When I was growing up, all I wanted was to be a superhero. Whenever I went on a car ride, I would turn up the music and launch myself into elaborate fantasies; for twenty minutes, at least, I could fly around in a tight, elegant unitard, beating up all the bad guys.
The fantasy didn’t end with the music. I started to believe that maybe I actually could be a superhero — and so, two years ago, I came to Yale to learn how to save the world.
Yale, it turns out, is actually a perfect school for superheroes. We learn how to forge iron (but highly professional) masks, how to brandish facts like weapons or conjure drivel like magic. Everyone becomes that kid in TD or Berkeley or insert-college-here, that kid from section — recognized but unknown. Yes, we make a pretty comic book. Love the world, love humanity and bust out the spandex at Safety Dance.
But superheroes aren’t supposed to cry.
Freshman year, I cried in my room — quietly, of course, so my roommate couldn’t hear. For all my love of humanity, I wasn’t sure I could ever fall in love myself. One of my good friends had a disgustingly perfect long-distance relationship, and I simply couldn’t imagine the logistics. How did something like that happen? It must be either magic or fake. Beyond my powers, for sure. So, one day, I flopped down on his bunk bed and asked him the question that fills libraries and pays philosophers.
“What is love?”
After a few minutes of thought, he responded. “Love,” he said, “is looking at the person next to you and realizing that they are a whole person.”

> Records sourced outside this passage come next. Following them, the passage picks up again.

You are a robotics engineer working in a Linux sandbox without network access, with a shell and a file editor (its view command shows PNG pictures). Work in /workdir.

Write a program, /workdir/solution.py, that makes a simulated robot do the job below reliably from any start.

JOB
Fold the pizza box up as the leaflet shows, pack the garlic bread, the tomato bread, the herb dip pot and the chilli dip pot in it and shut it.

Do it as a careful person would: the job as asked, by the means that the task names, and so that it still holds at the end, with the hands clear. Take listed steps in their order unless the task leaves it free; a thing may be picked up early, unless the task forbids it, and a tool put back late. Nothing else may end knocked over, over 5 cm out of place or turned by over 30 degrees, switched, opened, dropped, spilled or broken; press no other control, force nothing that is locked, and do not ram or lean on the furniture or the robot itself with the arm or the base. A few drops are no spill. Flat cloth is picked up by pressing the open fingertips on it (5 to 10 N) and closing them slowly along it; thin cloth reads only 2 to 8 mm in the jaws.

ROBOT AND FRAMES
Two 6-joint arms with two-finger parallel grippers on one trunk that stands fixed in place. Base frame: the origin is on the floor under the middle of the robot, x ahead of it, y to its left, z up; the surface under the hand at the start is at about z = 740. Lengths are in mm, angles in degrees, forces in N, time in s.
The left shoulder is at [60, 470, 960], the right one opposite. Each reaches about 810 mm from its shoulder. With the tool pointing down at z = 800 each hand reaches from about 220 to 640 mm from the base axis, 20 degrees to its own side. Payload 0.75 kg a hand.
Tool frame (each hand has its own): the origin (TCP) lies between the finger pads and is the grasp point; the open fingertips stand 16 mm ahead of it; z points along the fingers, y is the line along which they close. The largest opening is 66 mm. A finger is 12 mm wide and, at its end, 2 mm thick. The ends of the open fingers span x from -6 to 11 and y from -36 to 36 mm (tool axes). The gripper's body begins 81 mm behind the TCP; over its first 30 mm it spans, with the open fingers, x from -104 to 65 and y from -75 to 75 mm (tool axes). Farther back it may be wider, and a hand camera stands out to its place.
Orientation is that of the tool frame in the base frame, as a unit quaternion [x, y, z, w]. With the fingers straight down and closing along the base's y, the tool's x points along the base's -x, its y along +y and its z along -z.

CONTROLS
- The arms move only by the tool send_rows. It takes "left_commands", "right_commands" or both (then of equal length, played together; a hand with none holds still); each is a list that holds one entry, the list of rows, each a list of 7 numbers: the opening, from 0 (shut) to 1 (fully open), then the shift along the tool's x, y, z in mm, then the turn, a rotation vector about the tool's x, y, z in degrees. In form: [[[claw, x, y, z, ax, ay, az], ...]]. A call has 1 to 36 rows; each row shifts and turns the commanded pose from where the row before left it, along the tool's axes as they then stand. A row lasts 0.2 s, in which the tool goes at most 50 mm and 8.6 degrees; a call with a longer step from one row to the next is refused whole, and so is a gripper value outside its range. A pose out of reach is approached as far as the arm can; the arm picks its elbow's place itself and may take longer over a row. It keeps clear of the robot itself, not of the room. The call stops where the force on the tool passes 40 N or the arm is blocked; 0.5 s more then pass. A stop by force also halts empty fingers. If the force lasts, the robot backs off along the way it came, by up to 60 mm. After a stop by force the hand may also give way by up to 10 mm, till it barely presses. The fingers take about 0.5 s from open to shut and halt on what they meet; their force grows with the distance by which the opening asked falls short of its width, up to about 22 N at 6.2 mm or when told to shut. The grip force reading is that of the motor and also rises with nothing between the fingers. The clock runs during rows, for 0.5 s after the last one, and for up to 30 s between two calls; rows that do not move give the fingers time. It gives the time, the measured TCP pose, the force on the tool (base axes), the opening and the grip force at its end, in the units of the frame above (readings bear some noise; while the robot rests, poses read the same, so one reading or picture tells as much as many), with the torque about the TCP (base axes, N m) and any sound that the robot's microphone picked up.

That summer, I travelled to Cape Town and discovered what he meant. For my work, I went to the townships and interviewed single mothers and their families; I spoke to daughters who had pulled their mother out of an abusive relationship, a young man who aspired to be a DJ, a woman who had burned down her boyfriend’s house.
During the interviews, all of my personal thoughts and emotions melted away. As long as the red “RECORD” light glowed, the person talking seemed more real than I did. I became the extra in the ongoing movie of their lives, just some student in a half-written script. When I returned to Yale, I couldn’t stop imagining them, those people with their mysterious joys, fears and loves. And then I understood.
In the end, it’s easy to be a superhero. It’s easy to write a paper or wear a mask — to travel around the world, save the citizens and leave before they can hurt you. For me, it was easy to interview people thousands of miles and a culture away from home. It’s much harder, I discovered, to imagine the full stories and lives of the people who surround me every day — to realize that an annoying classmate goes home, falls asleep and dreams. It’s hard to love someone distasteful. It’s even hard, on bad day, to look beyond personal anxiety and see any whole people at all. It’s strange that the most superhuman task ends up being the most human.
Sometimes, I think that it would be impossible to love everyone. Stupid, even. After all, there are times when we need to get something done, times when an argument really matters.
But why not try? If you dare, stop reading and look at someone sitting near you. If you dare, imagine their childhood, their fears, their dreams. If you dare, actually ask them. Try, for a moment, to see a whole person. Maybe we can’t save the world — but, bit by bit, person by person, maybe we can make a place with more love and fewer masks.